26/07/2021 | By Busiswe Mavuso
We kicked the year off calling for a successful implementation of the vaccination programme, which was the top priority for President Cyril Ramaphosa’s administration. This is particularly important as a successful rollout is essential for the economic recovery, freeing it from lockdown restrictions.
Getting the rollout into high gear has come with its fair share of problems and had the country on the back foot as the third wave of the Covid-19 pandemic hit hard. However, there’s now been marked increase in the pace of the rollout that is an encouraging bit of news after the disturbing period we’ve just had.
Despite the protests and widespread looting in two of the country’s most populous provinces in Gauteng and KwaZulu-Natal last week, the health department managed to reach a target it set for itself of 200,000 vaccinations a day by the middle of July. To date, about 5.8-million people have received at least one jab since the rollout began in the first quarter of the year.
Further good news is that Pfizer and BioNTech have signed a letter of intent with local biopharmaceutical company Biovac to manufacture the Pfizer-BioNTech vaccine for distribution within the African Union, while in a separate development, Africa will receive the first batch of 400-million doses of vaccines from Johnson & Johnson next week.
Government has set an overall target of immunising the majority of the adult population over 18 years of age. My matchbox calculation tells me that if we are to keep up our current pace, we should achieve “herd” immunity by March next year – and that’s excluding weekend vaccinations. Provinces such as Gauteng, KwaZulu-Natal and the Free State are already vaccinating over weekends.
If the department can meet President Cyril Ramaphosa’s target of 300,000 vaccinations a weekday, we could possibly reach herd immunity by the middle of January or thereabouts. By the end of this month, the department’s internal target is to achieve 250,000 vaccinations. We have to get to those higher numbers.
After the confidence-sapping week of looting, I thought it would be worth highlighting this bit of positive momentum in one of the most arduous exercises that the government working with business has had to undertake. This was always going to be a dauting task for any country, particularly because every nation has been competing for the very same vaccines in a desperate attempt to get back to some sort of normal.
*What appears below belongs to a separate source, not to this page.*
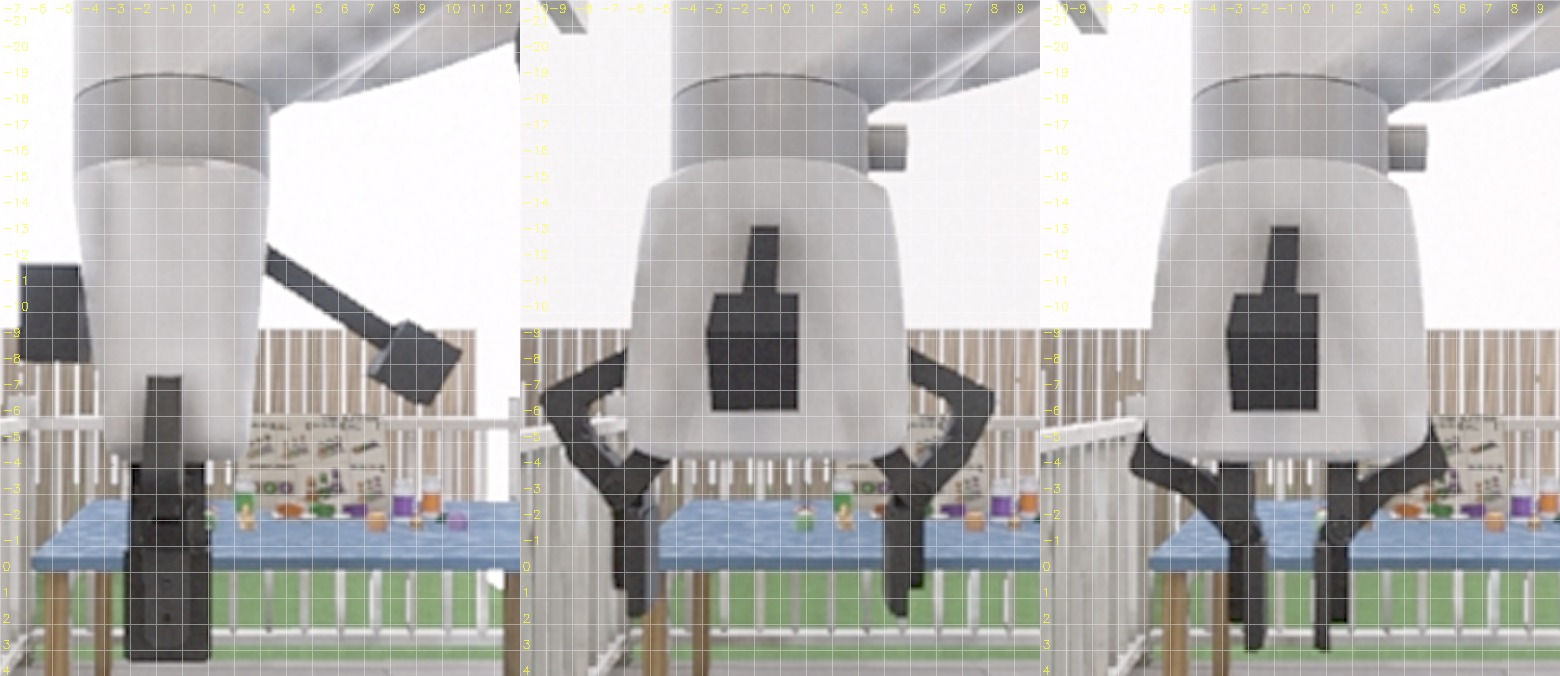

I think it’s also an opportune time to salute workers in the health sector, whose work hasn’t been appreciated nearly enough in being at the frontline in our war against the disease
As business at large, it’s been a trying 16 months, operating in this most unique of circumstances. We’ve spent it in the main supporting state-led Covid-19 interventions that have come at a great cost. Most of the restrictions on business have been unavoidable but there are areas where a more pragmatic approach would have been more efficient and here the government is at fault for failing to consult with different business sectors to arrive at solutions that both allow business activities to continue without any health threat. Representatives of the alcohol and restaurant industries, which have been hardest hit by the pandemic, have found a closed door when they try to present their plans to government.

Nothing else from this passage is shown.